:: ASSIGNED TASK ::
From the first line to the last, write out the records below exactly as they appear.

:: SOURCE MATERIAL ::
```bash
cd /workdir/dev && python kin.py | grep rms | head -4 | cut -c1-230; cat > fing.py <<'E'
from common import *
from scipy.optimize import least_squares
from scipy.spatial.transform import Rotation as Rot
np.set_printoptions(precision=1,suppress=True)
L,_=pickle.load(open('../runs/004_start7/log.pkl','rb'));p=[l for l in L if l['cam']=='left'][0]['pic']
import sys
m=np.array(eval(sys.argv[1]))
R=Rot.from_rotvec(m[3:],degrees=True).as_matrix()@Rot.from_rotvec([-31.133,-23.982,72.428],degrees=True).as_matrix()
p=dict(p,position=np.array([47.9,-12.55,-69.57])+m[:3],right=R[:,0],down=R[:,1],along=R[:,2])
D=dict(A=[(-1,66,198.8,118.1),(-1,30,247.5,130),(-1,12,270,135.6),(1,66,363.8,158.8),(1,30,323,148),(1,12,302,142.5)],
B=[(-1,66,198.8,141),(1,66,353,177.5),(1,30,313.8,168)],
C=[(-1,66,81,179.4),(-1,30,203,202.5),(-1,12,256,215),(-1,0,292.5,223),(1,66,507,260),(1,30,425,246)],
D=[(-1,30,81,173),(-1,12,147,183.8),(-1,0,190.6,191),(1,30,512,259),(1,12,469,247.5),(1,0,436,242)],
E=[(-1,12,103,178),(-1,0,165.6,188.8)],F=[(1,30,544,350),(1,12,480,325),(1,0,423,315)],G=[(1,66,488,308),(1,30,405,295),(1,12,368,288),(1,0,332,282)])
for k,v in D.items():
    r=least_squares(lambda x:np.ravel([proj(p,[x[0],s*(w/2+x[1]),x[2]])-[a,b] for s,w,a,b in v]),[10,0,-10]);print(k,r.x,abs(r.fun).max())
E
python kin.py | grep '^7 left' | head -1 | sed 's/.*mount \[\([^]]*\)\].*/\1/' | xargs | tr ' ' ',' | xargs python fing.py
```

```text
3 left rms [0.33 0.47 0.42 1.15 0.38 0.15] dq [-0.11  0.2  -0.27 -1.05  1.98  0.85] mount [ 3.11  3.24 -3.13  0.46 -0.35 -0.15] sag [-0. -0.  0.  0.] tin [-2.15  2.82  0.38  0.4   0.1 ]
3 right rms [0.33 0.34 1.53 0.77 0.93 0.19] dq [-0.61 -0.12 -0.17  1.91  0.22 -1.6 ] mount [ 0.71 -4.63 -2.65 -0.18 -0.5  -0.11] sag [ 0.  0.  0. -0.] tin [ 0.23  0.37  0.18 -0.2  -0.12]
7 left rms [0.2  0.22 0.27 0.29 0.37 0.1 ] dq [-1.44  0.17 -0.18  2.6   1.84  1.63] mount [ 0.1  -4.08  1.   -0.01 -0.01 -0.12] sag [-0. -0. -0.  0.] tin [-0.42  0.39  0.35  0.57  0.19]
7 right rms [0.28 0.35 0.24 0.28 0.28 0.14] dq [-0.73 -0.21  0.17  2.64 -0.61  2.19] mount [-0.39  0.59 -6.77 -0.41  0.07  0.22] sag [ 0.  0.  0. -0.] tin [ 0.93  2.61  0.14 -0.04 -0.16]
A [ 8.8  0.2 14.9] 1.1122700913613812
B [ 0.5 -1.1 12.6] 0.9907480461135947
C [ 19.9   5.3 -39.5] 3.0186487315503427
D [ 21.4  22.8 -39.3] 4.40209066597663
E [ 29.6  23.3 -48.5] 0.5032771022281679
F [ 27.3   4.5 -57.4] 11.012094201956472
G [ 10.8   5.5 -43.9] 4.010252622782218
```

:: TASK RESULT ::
```bash
cd /workdir/dev && python kin.py | grep rms | head -4 | cut -c1-230; cat > fing.py <<'E'
from common import *
from scipy.optimize import least_squares
from scipy.spatial.transform import Rotation as Rot
np.set_printoptions(precision=1,suppress=True)
L,_=pickle.load(open('../runs/004_start7/log.pkl','rb'));p=[l for l in L if l['cam']=='left'][0]['pic']
import sys
m=np.array(eval(sys.argv[1]))
R=Rot.from_rotvec(m[3:],degrees=True).as_matrix()@Rot.from_rotvec([-31.133,-23.982,72.428],degrees=True).as_matrix()
p=dict(p,position=np.array([47.9,-12.55,-69.57])+m[:3],right=R[:,0],down=R[:,1],along=R[:,2])
D=dict(A=[(-1,66,198.8,118.1),(-1,30,247.5,130),(-1,12,270,135.6),(1,66,363.8,158.8),(1,30,323,148),(1,12,302,142.5)],
B=[(-1,66,198.8,141),(1,66,353,177.5),(1,30,313.8,168)],
C=[(-1,66,81,179.4),(-1,30,203,202.5),(-1,12,256,215),(-1,0,292.5,223),(1,66,507,260),(1,30,425,246)],
D=[(-1,30,81,173),(-1,12,147,183.8),(-1,0,190.6,191),(1,30,512,259),(1,12,469,247.5),(1,0,436,242)],
E=[(-1,12,103,178),(-1,0,165.6,188.8)],F=[(1,30,544,350),(1,12,480,325),(1,0,423,315)],G=[(1,66,488,308),(1,30,405,295),(1,12,368,288),(1,0,332,282)])
for k,v in D.items():
    r=least_squares(lambda x:np.ravel([proj(p,[x[0],s*(w/2+x[1]),x[2]])-[a,b] for s,w,a,b in v]),[10,0,-10]);print(k,r.x,abs(r.fun).max())
E
python kin.py | grep '^7 left' | head -1 | sed 's/.*mount \[\([^]]*\)\].*/\1/' | xargs | tr ' ' ',' | xargs python fing.py
```

```text
3 left rms [0.33 0.47 0.42 1.15 0.38 0.15] dq [-0.11  0.2  -0.27 -1.05  1.98  0.85] mount [ 3.11  3.24 -3.13  0.46 -0.35 -0.15] sag [-0. -0.  0.  0.] tin [-2.15  2.82  0.38  0.4   0.1 ]
3 right rms [0.33 0.34 1.53 0.77 0.93 0.19] dq [-0.61 -0.12 -0.17  1.91  0.22 -1.6 ] mount [ 0.71 -4.63 -2.65 -0.18 -0.5  -0.11] sag [ 0.  0.  0. -0.] tin [ 0.23  0.37  0.18 -0.2  -0.12]
7 left rms [0.2  0.22 0.27 0.29 0.37 0.1 ] dq [-1.44  0.17 -0.18  2.6   1.84  1.63] mount [ 0.1  -4.08  1.   -0.01 -0.01 -0.12] sag [-0. -0. -0.  0.] tin [-0.42  0.39  0.35  0.57  0.19]
7 right rms [0.28 0.35 0.24 0.28 0.28 0.14] dq [-0.73 -0.21  0.17  2.64 -0.61  2.19] mount [-0.39  0.59 -6.77 -0.41  0.07  0.22] sag [ 0.  0.  0. -0.] tin [ 0.93  2.61  0.14 -0.04 -0.16]
A [ 8.8  0.2 14.9] 1.1122700913613812
B [ 0.5 -1.1 12.6] 0.9907480461135947
C [ 19.9   5.3 -39.5] 3.0186487315503427
D [ 21.4  22.8 -39.3] 4.40209066597663
E [ 29.6  23.3 -48.5] 0.5032771022281679
F [ 27.3   4.5 -57.4] 11.012094201956472
G [ 10.8   5.5 -43.9] 4.010252622782218
```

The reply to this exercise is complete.